Francine Poulet Meets the Ghost Raccoon by Kate DiCamillo

Francine Poulet Meets the Ghost Raccoon by Kate DiCamillo

Author:Kate DiCamillo [DiCamillo, Kate]
Language: eng
Format: epub, mobi, azw3
ISBN: 978-0-7636-8039-8
Publisher: Candlewick Press
Published: 2015-08-25T04:00:00+00:00


Francine Poulet got a job as a cashier at Clyde’s Bait, Feed, Tackle, and Animal Necessities.

Her left leg, the one she had broken when she fell from Mrs. Bissinger’s roof with the raccoon in her arms, continued to ache. So Francine sat on a stool as she rang up dog chow and plastic worms, chicken feed and rawhide bones, fishing poles and horse bridles.

For some reason, Clyde’s Bait, Feed, Tackle, and Animal Necessities was bedeviled by flies. Francine kept a fly swatter in one hand at all times. She got very good at whacking flies.

Other than the flies, it was a quiet existence.

There were no emergency calls. There were no dramatic chases. There were no raccoons who called her name. There was no Mrs. Bissinger. And so on.

Clement Poulet did not show up in the brightly lit aisles of Clyde’s. There was no smell of cigar smoke. There was no suggestion that Francine was disappointing anyone or that she was not as solid as a refrigerator.

Also, a stool was not a chair. It was very, very hard to tip backward on the legs of a stool. Francine did not even try. It seemed too dangerous.

Francine sat. The days passed.

She rang up a lot of dog chow.

She killed a lot of flies. In fact, she kept a running tally of how many flies she had whacked, just so she could convince herself that she was making progress of some sort.

On the day that Francine killed her 238th fly, a girl and a boy came into Clyde’s Bait, Feed, Tackle, and Animal Necessities.

The girl said, “Where are your sweets?”

“We don’t deal in sweets,” said Francine Poulet.

She could hear Fly 239 buzzing at her ear.

“Not even licorice?” said the girl.

“No licorice,” said Francine.

Fly 239 zoomed back and forth in front of her, taunting her.

“Hey,” said the boy, “I know you.”

Francine took her eyes off the fly and looked at the boy.
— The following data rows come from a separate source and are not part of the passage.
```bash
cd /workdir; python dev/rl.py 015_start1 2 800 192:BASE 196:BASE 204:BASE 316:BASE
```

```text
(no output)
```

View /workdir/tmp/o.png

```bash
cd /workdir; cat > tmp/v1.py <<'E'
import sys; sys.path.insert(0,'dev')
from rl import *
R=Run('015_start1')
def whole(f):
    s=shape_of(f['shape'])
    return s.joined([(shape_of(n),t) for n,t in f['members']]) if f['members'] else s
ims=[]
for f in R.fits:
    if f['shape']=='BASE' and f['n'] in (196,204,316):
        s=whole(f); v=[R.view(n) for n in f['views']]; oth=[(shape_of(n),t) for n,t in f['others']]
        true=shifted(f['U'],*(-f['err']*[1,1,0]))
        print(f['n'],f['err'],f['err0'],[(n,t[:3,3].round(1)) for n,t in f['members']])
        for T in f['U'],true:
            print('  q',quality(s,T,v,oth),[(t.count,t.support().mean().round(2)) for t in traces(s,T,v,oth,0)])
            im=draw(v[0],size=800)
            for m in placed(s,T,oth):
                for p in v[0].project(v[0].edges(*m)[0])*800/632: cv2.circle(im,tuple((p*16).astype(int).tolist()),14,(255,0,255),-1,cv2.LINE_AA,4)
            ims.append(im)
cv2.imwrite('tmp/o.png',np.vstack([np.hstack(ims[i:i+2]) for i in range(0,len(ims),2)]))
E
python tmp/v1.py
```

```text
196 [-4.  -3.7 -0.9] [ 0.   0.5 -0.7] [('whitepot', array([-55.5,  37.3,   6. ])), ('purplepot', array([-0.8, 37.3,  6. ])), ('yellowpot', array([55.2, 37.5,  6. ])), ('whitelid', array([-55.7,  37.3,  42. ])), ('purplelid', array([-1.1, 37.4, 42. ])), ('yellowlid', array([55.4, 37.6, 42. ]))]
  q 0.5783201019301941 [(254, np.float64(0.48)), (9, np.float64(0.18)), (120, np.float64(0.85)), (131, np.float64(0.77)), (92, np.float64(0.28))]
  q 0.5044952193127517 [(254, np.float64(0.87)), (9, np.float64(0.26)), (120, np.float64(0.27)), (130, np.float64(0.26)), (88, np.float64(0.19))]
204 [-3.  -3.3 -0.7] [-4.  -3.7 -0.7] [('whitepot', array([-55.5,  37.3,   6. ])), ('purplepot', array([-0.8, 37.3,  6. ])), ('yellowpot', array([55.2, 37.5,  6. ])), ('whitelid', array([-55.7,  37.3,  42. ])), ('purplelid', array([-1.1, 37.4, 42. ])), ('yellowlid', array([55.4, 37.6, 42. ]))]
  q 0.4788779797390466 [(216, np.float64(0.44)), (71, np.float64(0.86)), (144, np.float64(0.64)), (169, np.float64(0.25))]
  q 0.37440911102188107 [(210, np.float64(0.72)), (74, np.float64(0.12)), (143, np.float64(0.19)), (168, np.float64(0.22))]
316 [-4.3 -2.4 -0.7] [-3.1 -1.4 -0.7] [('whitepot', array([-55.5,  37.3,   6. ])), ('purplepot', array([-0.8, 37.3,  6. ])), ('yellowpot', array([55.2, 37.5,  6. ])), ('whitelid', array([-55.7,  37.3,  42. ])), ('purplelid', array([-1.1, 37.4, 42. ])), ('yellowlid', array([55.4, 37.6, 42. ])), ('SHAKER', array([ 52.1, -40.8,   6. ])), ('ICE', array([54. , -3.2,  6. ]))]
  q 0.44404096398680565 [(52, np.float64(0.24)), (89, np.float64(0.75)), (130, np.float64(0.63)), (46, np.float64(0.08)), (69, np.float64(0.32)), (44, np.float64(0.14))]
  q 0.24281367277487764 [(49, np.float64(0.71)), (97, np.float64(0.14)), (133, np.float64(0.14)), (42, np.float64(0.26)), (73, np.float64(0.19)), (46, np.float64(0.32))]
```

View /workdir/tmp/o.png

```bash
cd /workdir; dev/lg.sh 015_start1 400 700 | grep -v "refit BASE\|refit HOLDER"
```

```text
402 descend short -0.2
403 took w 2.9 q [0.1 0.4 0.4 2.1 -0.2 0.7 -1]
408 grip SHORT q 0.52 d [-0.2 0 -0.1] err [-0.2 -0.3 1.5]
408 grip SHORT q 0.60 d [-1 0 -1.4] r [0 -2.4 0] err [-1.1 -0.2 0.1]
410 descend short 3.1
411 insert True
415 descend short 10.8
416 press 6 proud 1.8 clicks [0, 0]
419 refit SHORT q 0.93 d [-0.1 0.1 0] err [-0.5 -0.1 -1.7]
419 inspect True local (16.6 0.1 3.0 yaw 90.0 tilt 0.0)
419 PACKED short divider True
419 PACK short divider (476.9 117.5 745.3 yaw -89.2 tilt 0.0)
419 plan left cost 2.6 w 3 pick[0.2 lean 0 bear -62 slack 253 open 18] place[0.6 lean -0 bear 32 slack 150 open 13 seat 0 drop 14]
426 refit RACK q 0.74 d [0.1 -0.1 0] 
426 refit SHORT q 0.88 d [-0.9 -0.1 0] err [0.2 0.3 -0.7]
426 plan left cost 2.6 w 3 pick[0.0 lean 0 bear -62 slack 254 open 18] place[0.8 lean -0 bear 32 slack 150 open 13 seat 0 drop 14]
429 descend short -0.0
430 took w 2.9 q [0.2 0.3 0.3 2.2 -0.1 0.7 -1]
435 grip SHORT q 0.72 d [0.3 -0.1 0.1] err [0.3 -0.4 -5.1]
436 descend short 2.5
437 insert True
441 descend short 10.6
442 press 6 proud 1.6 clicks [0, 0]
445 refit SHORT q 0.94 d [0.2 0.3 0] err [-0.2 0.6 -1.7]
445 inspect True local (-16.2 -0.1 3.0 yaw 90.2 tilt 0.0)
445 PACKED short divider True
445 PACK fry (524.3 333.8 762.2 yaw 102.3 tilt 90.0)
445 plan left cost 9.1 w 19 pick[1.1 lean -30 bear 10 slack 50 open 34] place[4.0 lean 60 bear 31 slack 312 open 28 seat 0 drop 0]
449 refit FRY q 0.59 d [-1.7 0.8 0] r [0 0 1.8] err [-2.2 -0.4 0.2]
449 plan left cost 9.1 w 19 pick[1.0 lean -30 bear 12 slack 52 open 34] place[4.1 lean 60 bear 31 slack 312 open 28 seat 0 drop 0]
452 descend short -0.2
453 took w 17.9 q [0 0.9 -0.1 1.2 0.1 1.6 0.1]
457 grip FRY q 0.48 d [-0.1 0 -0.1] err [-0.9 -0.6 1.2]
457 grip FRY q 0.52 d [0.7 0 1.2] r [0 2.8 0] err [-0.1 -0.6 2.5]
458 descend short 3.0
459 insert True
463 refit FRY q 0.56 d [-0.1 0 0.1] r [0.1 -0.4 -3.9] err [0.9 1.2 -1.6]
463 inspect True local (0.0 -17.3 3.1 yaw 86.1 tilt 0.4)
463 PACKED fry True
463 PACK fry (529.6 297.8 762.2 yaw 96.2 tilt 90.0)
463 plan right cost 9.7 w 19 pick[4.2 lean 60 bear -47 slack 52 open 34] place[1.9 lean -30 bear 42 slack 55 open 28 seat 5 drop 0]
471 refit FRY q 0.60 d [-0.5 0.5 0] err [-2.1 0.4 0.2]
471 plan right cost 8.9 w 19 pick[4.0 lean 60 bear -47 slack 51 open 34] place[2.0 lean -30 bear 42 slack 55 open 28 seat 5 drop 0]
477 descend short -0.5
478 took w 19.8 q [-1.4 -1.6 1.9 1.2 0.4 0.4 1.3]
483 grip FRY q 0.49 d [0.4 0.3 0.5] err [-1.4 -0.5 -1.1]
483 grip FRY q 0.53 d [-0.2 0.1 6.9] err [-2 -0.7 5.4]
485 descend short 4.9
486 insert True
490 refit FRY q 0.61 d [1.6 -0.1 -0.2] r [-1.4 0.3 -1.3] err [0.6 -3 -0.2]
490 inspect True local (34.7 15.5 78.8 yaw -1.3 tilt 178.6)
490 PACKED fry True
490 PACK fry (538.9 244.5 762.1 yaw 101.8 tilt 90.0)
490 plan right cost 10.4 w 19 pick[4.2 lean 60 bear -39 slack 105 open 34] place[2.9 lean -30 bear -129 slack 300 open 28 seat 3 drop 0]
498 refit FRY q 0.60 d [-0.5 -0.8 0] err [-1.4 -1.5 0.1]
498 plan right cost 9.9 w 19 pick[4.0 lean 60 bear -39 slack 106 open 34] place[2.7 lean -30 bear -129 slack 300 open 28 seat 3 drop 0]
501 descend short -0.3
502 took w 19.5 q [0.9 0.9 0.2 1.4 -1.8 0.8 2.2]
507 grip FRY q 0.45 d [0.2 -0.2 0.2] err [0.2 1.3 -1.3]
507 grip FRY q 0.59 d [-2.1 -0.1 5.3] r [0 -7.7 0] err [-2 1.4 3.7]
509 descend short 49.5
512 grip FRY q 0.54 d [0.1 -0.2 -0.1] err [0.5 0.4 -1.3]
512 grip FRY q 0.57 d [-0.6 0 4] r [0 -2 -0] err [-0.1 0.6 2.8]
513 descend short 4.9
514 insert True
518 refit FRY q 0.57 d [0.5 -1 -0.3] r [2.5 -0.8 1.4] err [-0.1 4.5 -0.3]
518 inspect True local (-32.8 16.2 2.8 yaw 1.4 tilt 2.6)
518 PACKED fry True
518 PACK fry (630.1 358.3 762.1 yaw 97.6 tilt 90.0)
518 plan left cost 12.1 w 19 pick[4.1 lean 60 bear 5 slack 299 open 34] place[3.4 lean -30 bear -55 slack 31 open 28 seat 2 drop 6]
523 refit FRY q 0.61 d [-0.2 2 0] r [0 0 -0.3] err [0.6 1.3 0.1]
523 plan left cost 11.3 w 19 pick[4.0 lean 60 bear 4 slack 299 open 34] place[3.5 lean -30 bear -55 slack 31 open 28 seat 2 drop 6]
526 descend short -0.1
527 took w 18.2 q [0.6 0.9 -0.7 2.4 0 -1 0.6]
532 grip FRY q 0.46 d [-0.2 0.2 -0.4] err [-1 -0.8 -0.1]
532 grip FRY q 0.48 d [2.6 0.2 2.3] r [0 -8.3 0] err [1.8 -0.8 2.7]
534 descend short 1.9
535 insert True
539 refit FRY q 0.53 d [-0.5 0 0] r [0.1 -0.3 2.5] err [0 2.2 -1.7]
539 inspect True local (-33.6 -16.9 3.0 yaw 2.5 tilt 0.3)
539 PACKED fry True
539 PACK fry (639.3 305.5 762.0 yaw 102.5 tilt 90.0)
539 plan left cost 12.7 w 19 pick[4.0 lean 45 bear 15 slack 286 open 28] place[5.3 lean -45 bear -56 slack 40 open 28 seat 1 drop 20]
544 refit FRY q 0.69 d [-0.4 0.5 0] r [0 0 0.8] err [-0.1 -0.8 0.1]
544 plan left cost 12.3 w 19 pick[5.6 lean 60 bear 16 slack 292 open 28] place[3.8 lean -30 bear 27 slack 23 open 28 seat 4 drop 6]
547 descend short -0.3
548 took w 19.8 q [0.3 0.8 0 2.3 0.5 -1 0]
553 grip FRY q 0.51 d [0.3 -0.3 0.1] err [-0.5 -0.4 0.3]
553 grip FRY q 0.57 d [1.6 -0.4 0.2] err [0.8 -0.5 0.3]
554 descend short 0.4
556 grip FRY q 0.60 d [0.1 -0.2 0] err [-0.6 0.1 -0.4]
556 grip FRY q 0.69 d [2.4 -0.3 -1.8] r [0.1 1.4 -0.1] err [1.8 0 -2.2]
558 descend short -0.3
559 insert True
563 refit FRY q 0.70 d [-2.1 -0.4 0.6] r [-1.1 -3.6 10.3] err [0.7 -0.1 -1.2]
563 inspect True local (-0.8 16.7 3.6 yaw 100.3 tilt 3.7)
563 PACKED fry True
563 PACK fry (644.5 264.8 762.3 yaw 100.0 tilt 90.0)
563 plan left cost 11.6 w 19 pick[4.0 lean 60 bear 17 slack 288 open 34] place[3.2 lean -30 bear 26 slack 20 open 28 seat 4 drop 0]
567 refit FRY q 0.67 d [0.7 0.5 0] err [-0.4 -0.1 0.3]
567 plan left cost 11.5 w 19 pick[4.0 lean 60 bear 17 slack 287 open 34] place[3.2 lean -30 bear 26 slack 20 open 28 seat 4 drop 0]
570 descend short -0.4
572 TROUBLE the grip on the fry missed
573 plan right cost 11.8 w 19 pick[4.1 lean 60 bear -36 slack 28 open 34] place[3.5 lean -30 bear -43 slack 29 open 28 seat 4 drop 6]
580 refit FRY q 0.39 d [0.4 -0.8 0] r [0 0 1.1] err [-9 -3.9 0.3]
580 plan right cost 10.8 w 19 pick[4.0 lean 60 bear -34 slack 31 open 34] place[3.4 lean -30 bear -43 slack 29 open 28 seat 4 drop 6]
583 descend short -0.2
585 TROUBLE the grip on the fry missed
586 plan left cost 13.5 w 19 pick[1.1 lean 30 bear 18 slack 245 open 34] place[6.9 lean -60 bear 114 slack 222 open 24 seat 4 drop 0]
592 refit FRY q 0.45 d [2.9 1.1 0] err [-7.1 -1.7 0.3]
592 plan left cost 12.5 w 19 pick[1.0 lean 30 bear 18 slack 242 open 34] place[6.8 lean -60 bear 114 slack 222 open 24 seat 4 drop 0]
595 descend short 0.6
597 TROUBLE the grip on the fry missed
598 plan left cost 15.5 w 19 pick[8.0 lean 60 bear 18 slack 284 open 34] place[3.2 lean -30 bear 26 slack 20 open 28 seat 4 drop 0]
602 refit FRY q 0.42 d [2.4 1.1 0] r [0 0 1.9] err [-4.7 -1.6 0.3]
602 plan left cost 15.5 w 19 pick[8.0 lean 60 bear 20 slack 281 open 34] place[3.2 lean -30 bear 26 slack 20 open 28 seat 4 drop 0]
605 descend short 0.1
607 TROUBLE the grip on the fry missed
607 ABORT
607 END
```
“My name is Frank,” he said.

“Good for you,” said Francine.

“And you are Animal Control Officer Francine Poulet,” said Frank. “Once you were on official business on our street. Also, I saw your picture in the paper.”

“What about cough drops?” said the girl. “Do you have cough drops? Sometimes when a store doesn’t sell candy, they will sell cough drops.”